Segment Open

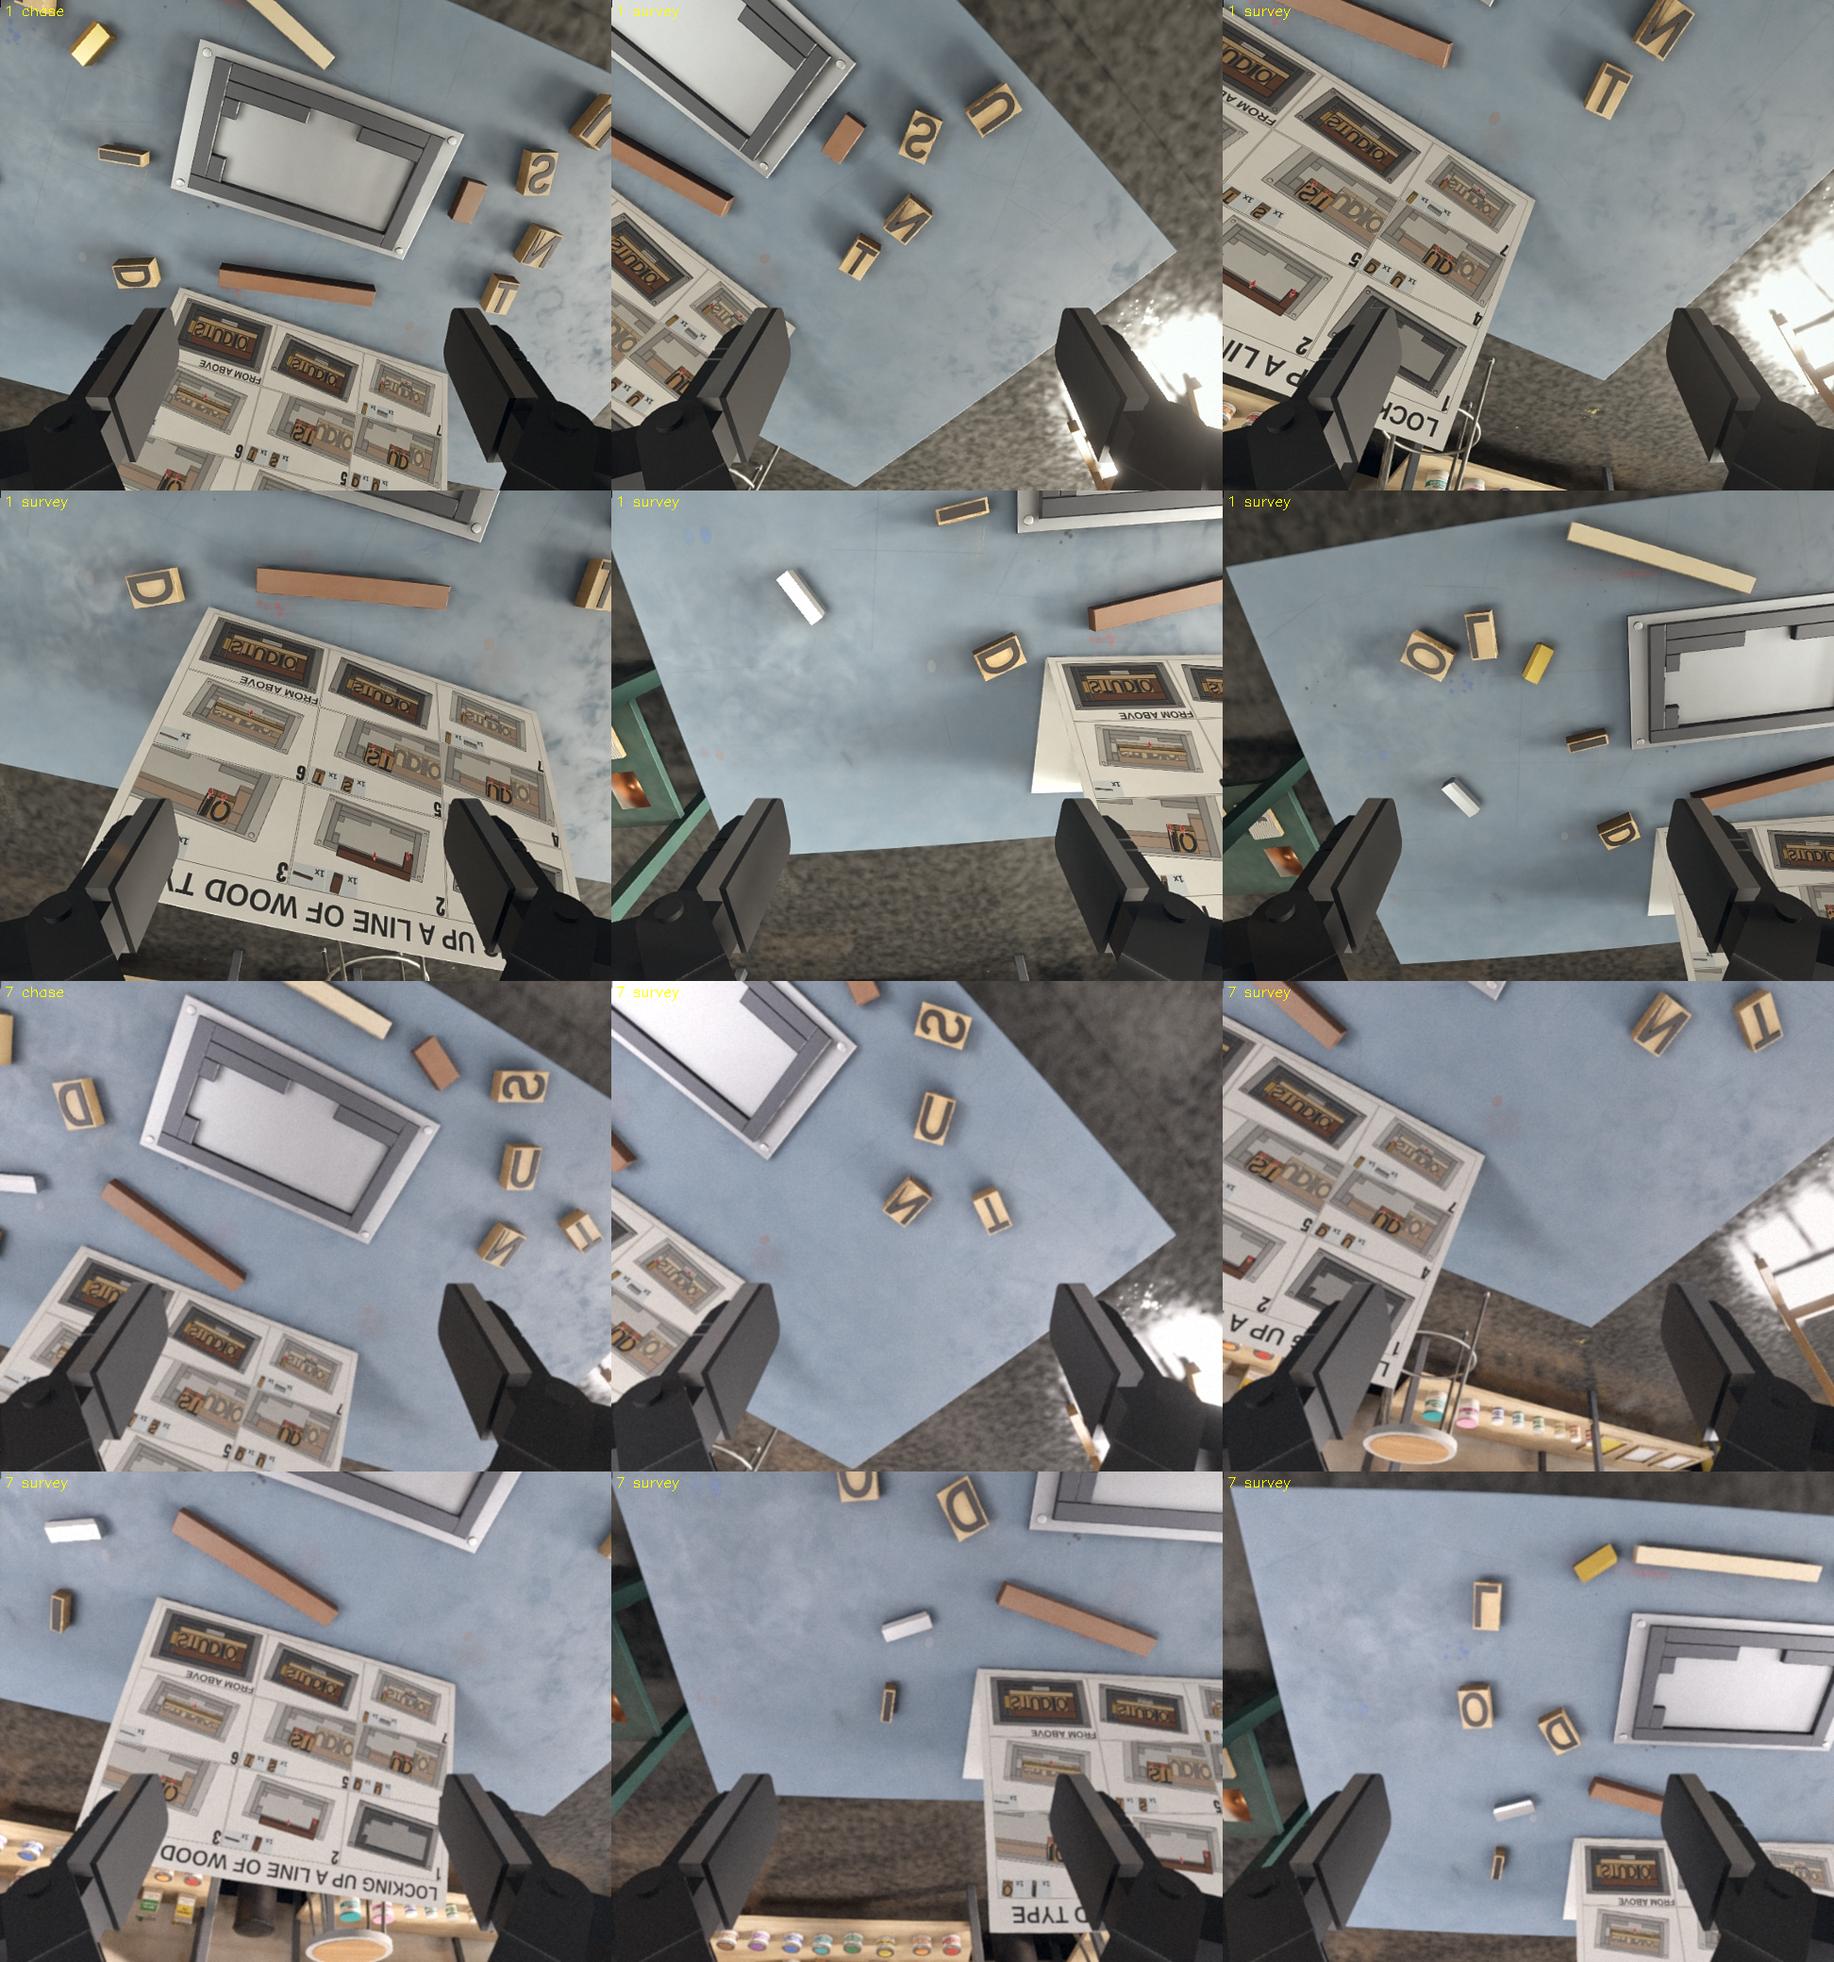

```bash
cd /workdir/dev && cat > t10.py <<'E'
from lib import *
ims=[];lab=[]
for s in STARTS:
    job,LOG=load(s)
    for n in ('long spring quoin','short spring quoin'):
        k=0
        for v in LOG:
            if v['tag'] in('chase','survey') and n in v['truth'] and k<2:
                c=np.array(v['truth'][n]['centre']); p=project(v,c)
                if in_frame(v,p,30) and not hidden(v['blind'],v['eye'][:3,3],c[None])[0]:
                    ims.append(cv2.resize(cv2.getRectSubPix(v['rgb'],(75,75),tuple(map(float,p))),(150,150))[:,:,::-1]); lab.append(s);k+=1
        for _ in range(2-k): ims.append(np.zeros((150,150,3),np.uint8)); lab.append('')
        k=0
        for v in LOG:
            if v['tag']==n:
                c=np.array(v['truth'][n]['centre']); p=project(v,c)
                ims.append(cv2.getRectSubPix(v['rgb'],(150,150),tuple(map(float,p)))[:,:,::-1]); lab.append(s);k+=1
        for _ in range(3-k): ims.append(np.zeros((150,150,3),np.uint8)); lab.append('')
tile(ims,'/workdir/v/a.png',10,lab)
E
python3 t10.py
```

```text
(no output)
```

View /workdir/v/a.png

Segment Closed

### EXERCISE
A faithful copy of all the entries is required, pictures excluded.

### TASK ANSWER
```bash
cd /workdir/dev && cat > t10.py <<'E'
from lib import *
ims=[];lab=[]
for s in STARTS:
    job,LOG=load(s)
    for n in ('long spring quoin','short spring quoin'):
        k=0
        for v in LOG:
            if v['tag'] in('chase','survey') and n in v['truth'] and k<2:
                c=np.array(v['truth'][n]['centre']); p=project(v,c)
                if in_frame(v,p,30) and not hidden(v['blind'],v['eye'][:3,3],c[None])[0]:
                    ims.append(cv2.resize(cv2.getRectSubPix(v['rgb'],(75,75),tuple(map(float,p))),(150,150))[:,:,::-1]); lab.append(s);k+=1
        for _ in range(2-k): ims.append(np.zeros((150,150,3),np.uint8)); lab.append('')
        k=0
        for v in LOG:
            if v['tag']==n:
                c=np.array(v['truth'][n]['centre']); p=project(v,c)
                ims.append(cv2.getRectSubPix(v['rgb'],(150,150),tuple(map(float,p)))[:,:,::-1]); lab.append(s);k+=1
        for _ in range(3-k): ims.append(np.zeros((150,150,3),np.uint8)); lab.append('')
tile(ims,'/workdir/v/a.png',10,lab)
E
python3 t10.py
```

```text
(no output)
```

View /workdir/v/a.png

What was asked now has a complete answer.